À la veille des débats parlementaires sur l’amendement constitutionnel, présenté par le Premier ministre sir Anerood Jugnauth, et sur le Good Governance and Integrity Reporting Bill concernant les « unexplained wealth », présenté par le ministre Roshi Bhadain, le comité central du MMM a opté hier pour l’adoption de l’amendement constitutionnel. Il a en revanche décidé de ne pas voter en faveur de la loi Bhadain.
Le leader du MMM, Paul Bérenger, a expliqué la position de son parti concernant l’amendement de la Constitution en vue d’introduire le concept de confiscation des « unexplained wealth » d’une personne. Il s’est dit satisfait qu’un amendement ait été proposé afin de s’assurer que toute mesure de confiscation soit « reasonably justifiable in a democratic society », comme il l’avait lui-même souhaité. Par conséquent, ce texte de loi obtiendra facilement la majorité de trois-quarts requise. Le PTr, lui, a signifié son intention de voter contre cet amendement.

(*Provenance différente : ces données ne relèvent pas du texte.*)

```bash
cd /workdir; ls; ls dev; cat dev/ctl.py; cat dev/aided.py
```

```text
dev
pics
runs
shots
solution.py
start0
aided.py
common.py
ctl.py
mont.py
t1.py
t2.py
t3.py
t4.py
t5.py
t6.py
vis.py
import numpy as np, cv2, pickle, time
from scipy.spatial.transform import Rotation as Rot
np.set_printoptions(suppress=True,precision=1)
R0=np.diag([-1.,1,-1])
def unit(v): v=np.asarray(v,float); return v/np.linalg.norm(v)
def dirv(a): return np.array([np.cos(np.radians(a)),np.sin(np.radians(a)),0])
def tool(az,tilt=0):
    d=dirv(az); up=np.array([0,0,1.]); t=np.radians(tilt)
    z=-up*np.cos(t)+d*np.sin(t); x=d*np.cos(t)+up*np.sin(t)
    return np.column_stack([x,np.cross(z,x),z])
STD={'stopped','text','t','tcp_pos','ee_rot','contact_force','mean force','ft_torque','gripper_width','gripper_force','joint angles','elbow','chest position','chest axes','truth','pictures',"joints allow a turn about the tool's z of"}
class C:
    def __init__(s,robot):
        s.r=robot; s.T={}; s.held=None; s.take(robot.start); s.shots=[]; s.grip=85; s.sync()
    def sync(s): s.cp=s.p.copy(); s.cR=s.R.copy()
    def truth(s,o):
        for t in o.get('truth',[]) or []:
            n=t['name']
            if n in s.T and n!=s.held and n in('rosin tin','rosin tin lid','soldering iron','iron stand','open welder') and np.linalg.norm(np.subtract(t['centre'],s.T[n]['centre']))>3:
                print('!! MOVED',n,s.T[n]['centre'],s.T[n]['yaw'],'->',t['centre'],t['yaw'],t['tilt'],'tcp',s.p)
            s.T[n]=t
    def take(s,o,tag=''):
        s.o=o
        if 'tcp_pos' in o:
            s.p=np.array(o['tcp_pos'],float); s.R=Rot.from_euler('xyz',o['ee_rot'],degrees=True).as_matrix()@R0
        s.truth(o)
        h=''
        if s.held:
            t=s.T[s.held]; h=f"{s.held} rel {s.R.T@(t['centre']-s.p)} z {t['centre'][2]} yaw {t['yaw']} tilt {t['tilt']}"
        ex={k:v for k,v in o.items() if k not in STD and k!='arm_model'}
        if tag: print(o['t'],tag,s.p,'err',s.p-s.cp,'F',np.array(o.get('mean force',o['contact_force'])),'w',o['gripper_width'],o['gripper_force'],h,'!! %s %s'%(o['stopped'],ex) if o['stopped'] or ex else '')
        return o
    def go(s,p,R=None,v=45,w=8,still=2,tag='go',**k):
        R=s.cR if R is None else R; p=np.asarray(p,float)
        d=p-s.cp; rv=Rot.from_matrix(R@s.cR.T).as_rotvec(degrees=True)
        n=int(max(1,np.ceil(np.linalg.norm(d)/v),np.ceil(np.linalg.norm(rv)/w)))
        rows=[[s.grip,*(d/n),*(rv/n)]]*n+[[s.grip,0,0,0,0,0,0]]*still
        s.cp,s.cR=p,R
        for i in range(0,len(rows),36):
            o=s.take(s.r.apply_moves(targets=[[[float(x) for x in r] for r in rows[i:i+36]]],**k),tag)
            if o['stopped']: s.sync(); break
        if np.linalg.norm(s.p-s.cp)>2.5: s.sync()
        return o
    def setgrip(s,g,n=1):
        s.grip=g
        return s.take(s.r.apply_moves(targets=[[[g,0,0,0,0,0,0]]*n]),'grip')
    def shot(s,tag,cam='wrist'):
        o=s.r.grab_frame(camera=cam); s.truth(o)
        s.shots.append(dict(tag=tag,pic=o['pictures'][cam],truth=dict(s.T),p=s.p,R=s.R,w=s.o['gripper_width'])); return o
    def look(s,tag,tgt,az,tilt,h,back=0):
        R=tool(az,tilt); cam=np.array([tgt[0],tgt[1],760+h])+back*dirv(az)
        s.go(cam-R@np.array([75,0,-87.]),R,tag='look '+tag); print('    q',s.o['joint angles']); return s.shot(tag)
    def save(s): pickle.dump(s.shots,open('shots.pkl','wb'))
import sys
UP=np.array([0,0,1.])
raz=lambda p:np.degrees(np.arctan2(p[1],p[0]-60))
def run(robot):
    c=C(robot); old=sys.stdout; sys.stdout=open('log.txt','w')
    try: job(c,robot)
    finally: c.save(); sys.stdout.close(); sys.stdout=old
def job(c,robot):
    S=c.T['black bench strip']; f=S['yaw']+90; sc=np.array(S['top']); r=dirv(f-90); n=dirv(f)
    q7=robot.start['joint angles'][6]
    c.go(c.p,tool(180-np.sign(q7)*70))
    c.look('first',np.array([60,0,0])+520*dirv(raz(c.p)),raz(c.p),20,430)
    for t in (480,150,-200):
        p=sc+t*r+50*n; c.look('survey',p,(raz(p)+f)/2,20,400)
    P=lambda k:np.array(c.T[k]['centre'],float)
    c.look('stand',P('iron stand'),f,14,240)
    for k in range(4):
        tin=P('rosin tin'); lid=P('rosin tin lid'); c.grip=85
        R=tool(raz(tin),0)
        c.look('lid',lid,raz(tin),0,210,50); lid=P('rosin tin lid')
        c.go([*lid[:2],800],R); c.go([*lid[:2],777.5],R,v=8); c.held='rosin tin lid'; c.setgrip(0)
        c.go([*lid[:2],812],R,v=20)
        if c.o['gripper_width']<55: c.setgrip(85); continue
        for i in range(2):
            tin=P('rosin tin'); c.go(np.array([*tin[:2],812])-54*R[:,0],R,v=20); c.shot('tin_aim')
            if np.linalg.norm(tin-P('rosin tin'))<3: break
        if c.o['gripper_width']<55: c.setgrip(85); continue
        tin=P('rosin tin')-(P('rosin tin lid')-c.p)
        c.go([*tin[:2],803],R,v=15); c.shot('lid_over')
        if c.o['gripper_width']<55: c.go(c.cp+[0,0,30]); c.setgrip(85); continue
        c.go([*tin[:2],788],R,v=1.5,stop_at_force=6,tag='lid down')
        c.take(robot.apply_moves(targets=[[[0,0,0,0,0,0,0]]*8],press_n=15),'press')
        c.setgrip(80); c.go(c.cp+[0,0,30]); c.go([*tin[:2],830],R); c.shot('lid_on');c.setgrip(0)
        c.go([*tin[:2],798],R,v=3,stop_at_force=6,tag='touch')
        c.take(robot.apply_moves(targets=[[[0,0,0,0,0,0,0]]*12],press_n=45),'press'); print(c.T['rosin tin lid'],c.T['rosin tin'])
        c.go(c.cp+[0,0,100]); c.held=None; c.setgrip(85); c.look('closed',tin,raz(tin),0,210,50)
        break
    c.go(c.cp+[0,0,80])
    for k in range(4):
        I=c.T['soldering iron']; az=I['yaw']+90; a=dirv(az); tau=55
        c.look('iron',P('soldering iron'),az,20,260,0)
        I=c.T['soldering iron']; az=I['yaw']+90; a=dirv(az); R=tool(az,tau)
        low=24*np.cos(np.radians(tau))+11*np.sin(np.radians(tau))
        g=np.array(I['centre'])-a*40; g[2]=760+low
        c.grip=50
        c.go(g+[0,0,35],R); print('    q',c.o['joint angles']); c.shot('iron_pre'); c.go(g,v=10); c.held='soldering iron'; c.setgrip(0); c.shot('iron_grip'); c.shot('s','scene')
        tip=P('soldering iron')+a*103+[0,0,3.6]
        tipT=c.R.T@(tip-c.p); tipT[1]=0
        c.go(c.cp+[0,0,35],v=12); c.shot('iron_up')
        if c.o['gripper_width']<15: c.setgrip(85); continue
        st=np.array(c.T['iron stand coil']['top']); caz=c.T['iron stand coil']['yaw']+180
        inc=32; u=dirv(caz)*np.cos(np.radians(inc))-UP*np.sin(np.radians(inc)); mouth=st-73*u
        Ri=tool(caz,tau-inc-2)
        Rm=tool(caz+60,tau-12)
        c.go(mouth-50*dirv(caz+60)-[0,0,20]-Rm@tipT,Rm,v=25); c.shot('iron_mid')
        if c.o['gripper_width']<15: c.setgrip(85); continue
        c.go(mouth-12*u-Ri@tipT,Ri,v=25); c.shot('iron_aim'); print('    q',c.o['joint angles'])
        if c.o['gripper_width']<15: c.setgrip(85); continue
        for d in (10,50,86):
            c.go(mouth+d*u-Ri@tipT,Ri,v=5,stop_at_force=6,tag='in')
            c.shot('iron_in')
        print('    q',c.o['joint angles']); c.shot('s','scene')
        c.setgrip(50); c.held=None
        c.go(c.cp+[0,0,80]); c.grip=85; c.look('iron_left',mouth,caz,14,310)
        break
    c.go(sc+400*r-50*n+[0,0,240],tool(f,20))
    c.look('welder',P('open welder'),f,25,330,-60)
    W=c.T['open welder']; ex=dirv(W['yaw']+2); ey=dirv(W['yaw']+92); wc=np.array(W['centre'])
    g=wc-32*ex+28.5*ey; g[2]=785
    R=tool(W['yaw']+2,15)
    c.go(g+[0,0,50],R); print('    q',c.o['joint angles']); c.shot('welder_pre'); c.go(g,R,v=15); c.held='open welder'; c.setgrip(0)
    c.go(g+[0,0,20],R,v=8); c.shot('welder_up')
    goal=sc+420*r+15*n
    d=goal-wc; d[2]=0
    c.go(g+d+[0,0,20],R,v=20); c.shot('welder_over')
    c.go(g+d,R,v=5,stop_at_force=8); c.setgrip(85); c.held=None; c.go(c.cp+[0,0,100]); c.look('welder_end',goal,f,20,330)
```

Concernant le Good Governance and Integrity Reporting Bill, Paul Bérenger a souhaité que cette législation soit débattue au début de l’année prochaine après l’avoir étudiée de manière plus approfondie. Il a reconnu que des amendements importants ont été apportés, dont l’élimination du délai de 21 jours accordé à une personne pour fournir les renseignements demandés par l’agence, dont la création est prévue par la loi. Désormais, l’agence devrait passer devant un juge en chambre pour solliciter un ordre. Paul Bérenger a observé qu’il reste un certain nombre de désaccords, notamment les procédures suivies pour la nomination du directeur de l’agence ainsi que le président du board prévu par la loi. « À ce stade, nous ne sommes pas prêts pour voter la loi Bhadain », a-t-il déclaré. Paul Bérenger a fait ressortir que le gouvernement cherche à avoir une majorité de trois-quarts sur ce texte de loi Bhadain afin que, comme prévu par la clause 4A (a) de la Constitution concernant l’acquisition obligatoire des biens immobiliers, la personne concernée par cette mesure ne puisse avoir recours à la cour pour contester la décision gouvernementale. « Nous ne voterons pas en faveur de cette législation et laissons les autres, notamment le PMSD et l’OPR, prendre leurs responsabilités », a dit Paul Bérenger. Ce dernier a aussi affirmé avoir pris contact avec le ministre de la Bonne gouvernance Roshi Badhain pour demander que les débats sur son texte de loi soient renvoyés à l’année prochaine.